O limite

O famoso complexo de cidades-estado chamado, na Bíblia, de Sodoma e Gomorra foi destruído por Deus por causa da injustiça social

Palácio da Alvorada
Palácio da Alvorada (Foto: EBC)

O famoso complexo de cidades-estado chamado, na Bíblia, de Sodoma e Gomorra foi destruído por Deus por causa da injustiça social.

“Eis que esta foi a iniqüidade de Sodoma, tua irmã: soberba, fartura de pão e próspera tranqüilidade teve ela e suas filhas; mas nunca amparou o pobre e o necessitado.” Ez 16.49

O nível de injustiça social era tal que ameaçava resvalar no projeto divino de redenção, então, perderam o direito de continuar na história.

Era a opressão imperial que exerciam sobre as nações vassalas, externamente, e aos escravizados, internamente.

Semelhante ao que, ora, faz o capitalismo internacional, na sua campanha de avassalar nações e trabalhadores.

Há semelhança, também, ao que o governo dos EUA está a fazer com os Curdos, na Síria, com os quais se comprometeram, ao se retirar, condenando-os a possível genocídio. Semelhante ao que está, também, a fazer para se tornar suserano das nações da América Latina, avassalando-as à geopolítica estadunidense.

Políticas e sistemas, assim, são irmãs de Sodoma e perdem o direito de continuar na história.

O atual governo brasileiro, por sua vez, nos enquadra no crime de Jericó que perdeu o direito de continuar na história por prática de extrema crueldade contra o seu próprio povo.
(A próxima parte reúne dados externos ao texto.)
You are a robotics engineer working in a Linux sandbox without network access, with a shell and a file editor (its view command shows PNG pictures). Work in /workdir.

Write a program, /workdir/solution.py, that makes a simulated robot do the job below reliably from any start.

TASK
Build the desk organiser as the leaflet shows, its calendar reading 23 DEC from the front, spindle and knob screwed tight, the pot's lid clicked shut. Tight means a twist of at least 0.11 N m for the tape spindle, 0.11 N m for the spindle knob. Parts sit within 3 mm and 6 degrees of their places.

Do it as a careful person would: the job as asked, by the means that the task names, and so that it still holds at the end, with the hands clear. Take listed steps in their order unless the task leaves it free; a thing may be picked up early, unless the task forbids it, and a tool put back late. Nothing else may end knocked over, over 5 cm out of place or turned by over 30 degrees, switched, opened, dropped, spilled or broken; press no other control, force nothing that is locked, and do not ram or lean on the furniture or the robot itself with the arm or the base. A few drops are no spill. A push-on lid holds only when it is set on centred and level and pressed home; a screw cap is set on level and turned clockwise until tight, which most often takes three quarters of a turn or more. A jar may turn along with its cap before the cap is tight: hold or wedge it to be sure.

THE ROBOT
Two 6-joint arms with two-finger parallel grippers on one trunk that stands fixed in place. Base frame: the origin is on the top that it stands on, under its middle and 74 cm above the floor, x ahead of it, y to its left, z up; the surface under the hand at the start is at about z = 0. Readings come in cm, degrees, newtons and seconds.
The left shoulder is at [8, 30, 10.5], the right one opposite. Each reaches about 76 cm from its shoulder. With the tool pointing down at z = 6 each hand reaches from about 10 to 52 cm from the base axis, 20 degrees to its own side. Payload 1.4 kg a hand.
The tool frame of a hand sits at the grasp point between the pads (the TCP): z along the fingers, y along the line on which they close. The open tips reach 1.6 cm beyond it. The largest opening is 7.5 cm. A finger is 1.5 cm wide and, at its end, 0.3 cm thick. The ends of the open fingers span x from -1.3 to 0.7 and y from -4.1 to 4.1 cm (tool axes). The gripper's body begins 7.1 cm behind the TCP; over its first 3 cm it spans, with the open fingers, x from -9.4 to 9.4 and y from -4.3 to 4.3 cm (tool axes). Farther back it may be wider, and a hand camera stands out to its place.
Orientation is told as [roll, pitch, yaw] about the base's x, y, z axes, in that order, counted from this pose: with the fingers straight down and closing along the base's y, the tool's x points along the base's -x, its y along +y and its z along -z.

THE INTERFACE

Não bastasse a continuidade da crueldade do governo Temer, que congelou investimentos e destruiu os direitos dos trabalhadores; continuou a entrega dos ativos brasileiros, em especial o pré-sal e a Petrobras; começou o desmonte do sistema educacional; o envenenamento por meio de agrotóxicos; o fim da aposentadoria por tempo de serviço; o desmonte do SUS; desmonte do Minha Casa, Minha Vida; o ataque aos povos originários e quilombolas; a destruição das florestas, com especial ênfase na amazônica; e para salientar o desfile de atrocidades temos a pratica de tortura a presos e presas no Pará, com a anuência de quem deveria condenar tal brutalidade.

Um governo, assim, perde o direito de continuar na história, e, se este estado de coisas não mudar, o próprio país correrá o risco de solução de continuidade.

Temos de imitar o povo equatoriano para que possamos escrever uma história revolucionária e permanente.